In Residence

Kolomjec has been scouring local estate sales and antique shops for some 15 years, snapping up the early-American antiques.
Chris and Julie Kolomjec say their three children — Jackie, 14, Christopher, 13, and Madeline, 11 — are comfortable living among antiques. The living room  holds many of Kolomjec’s best pieces, including a Duncan Phyfe sofa and circa-1820s portraits attributed to noted folk-art painter Ammi Phillips that were de-accessioned by a Long Island museum and picked up by Birmingham antiques dealers Jim and Dede Taylor before being sold to the Kolomjecs. Photographs by Cybelle Codish.

 

The bottom of the drawer bears a handwritten inscription: “This sideboard belonged to Major John Rowe, an officer of the revolution.”

That’s the American Revolution, and the same John Rowe whose house was the headquarters of the Continental Army during the Battle of Bunker Hill and who owned the ship involved in the Boston Tea Party.

Today, the sideboard has pride of place in collector Chris Kolomjec’s 1930s center-entrance Colonial in Grosse Pointe Farms.  Kolomjec, who shares the house packed with American antiques with his wife, Julie, picked up the circa 1770-1800 piece for a song after a local dealer found it at a Grosse Pointe estate sale. “There’s a good chance George Washington ate off this sideboard, but at the time it was for sale no one wanted it,” he says. “I’ve found Grosse Pointe to be a gold mine.”

The desk is a Pennsylvania Federal slant-front variety that dates to approximately 1780; above it is an antique bull’s-eye mirror.

He should know. Kolomjec has been scouring local estate sales and antique shops for some 15 years, snapping up the early-American antiques that have become his passion and, he says, his obsession. For the most part, Julie supports his hobby, although she isn’t always crazy about having to dust it, she admits. She has even nabbed the occasional piece herself. “I went out in my pajamas to get a silver tea set out of someone’s recycling bin,” she says with a laugh.

The house is decorated with a variety of American furniture and decorative arts, although Kolomjec’s favorites are Federal pieces from 1780 to 1810. “That’s when the country was born and when we became a people,” he explains. “It may be brainwashing from the Marine Corps, but it speaks to me.” A veteran of the Iraq war, Kolomjec is now a Marine Corps reservist and an attorney in Novi.

The dining room features a classic Boston-made table that matches one in the White House, and a late 18th-century sideboard attributed to John Rowe that came from a Grosse Pointe estate sale.

His favorite pieces include the living room’s tambour secretary/desk, circa 1780, and the 1770 to 1780s dining-room table made in Boston, whose mate can be found in the White House. The pièce de résistance, though, is the 1790 to 1810 mahogany Duncan Phyfe sofa with hairy paw feet discovered at another Grosse Pointe sale. “It had been owned by a prominent family, but the estate-sale organizer had relegated it to the garage,” Kolomjec says. “A local dealer called me and told me it was there because he knew I liked American things.” Kolomjec paid $500. Detroit dealer Henry Harper, Kolomjec’s friend and unofficial adviser, estimates it could be worth a conservative $75,000. “It’s definitely my jackpot,” Kolomjec says.

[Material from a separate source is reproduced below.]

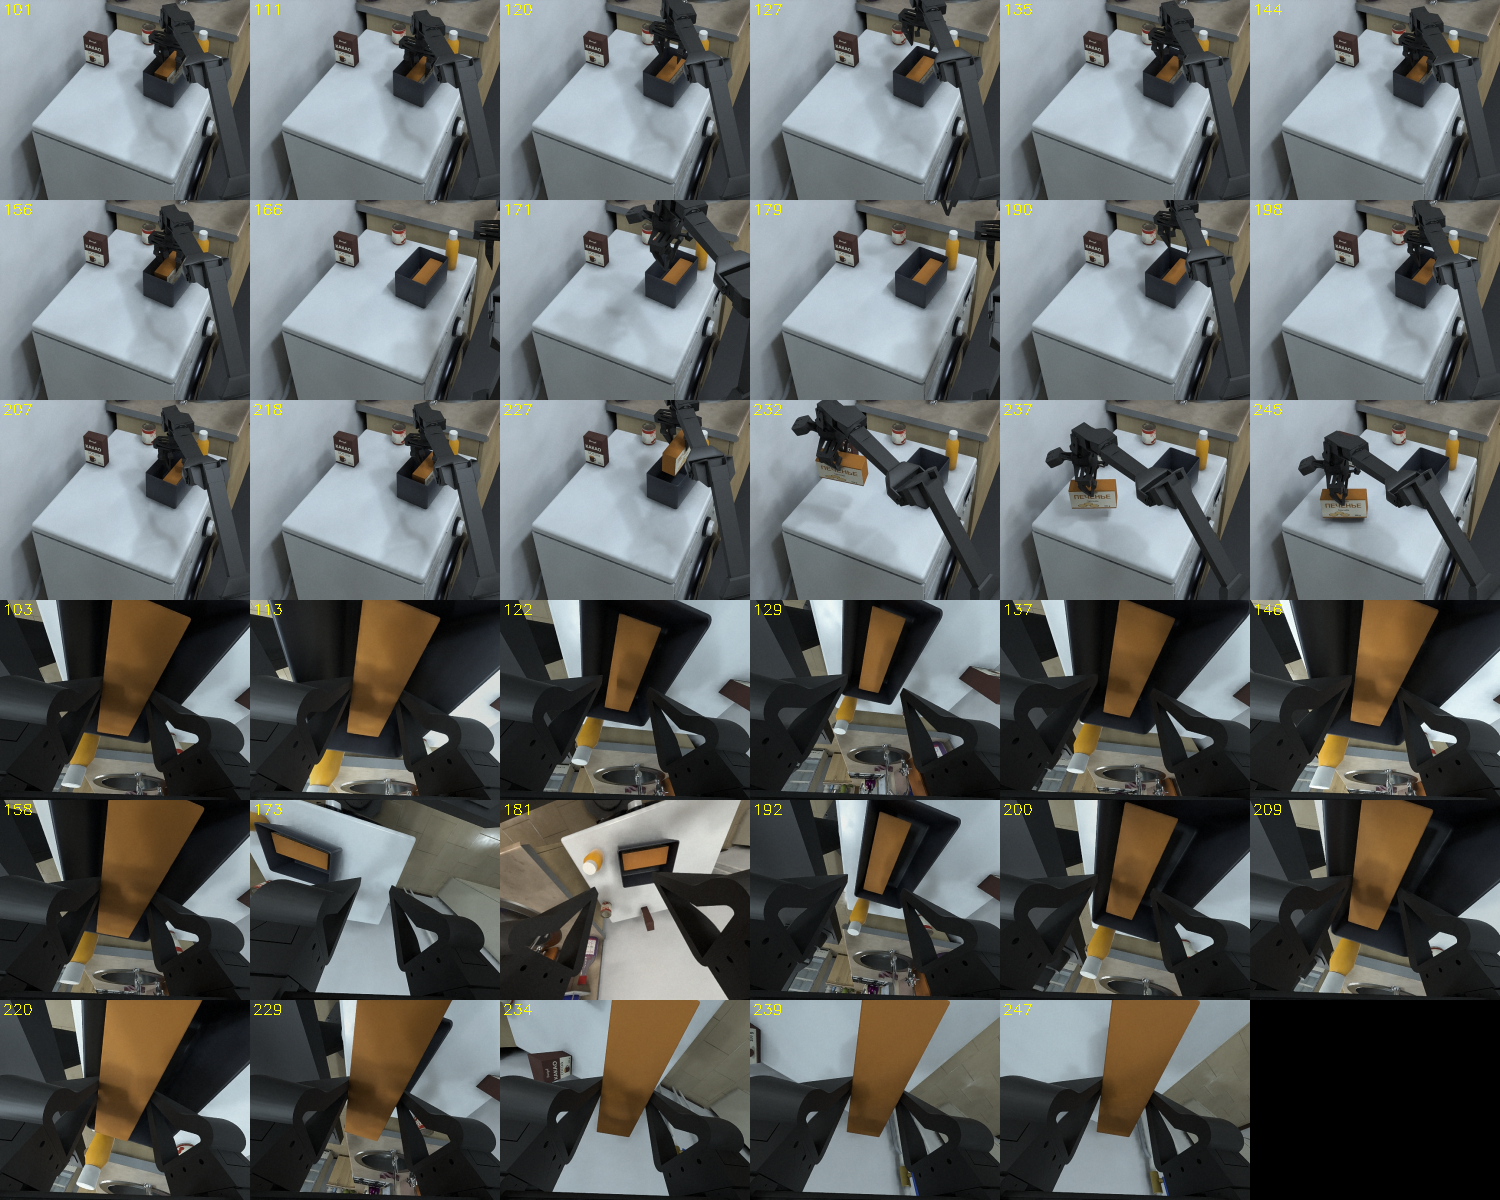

Although early-American furniture and decorative arts have never gone out of style on the coasts (Ralph Lauren and Barbra Streisand are fans, Kolomjec says), the style is sometimes overlooked in the Midwest. The couple have lived all over the country and began buying in the early to mid-1990s, when they discovered they could get real antiques for the same price as reproductions. “Once other people figure that out, I won’t be able to get good things anymore,” Kolomjec says.

In the master bedroom is a hand-blocked wallpaper after an authentic Williamsburg pattern that’s original to the 1930s home. The second-floor hall in the Grosse Pointe Farms home of Chris and Julie Kolomjec leads to bedrooms decorated in period style. The Baltimore demilune table dates to 1780 and was found at a local auction. The 18th-century portrait of three boys over the reproduction chest was an early eBay find.

Favorite sources include Harper and Marvin Nash, both of Detroit, and Birmingham’s Jim and Dede Taylor. Despite his strong affection for the period (“I could have a Picasso and wouldn’t care, but I love my American antiques,” he claims), he says the style isn’t for everyone. The current interest in mid-century modern art and antiques holds no appeal for him. “It’s the difference between the Renaissance Center and the Guardian Building,” he explains.

The Kolomjecs’ three children, ages 11, 13, and 14, live easily among the antiques. Son Christopher has begun collecting toy soldiers, which pleases Chris. He says they don’t think twice about owning a 200-year-old sofa or eating at a dining-room table identical to one in the White House.

“They were raised with it,” he says. “Their friends, however, are another story.”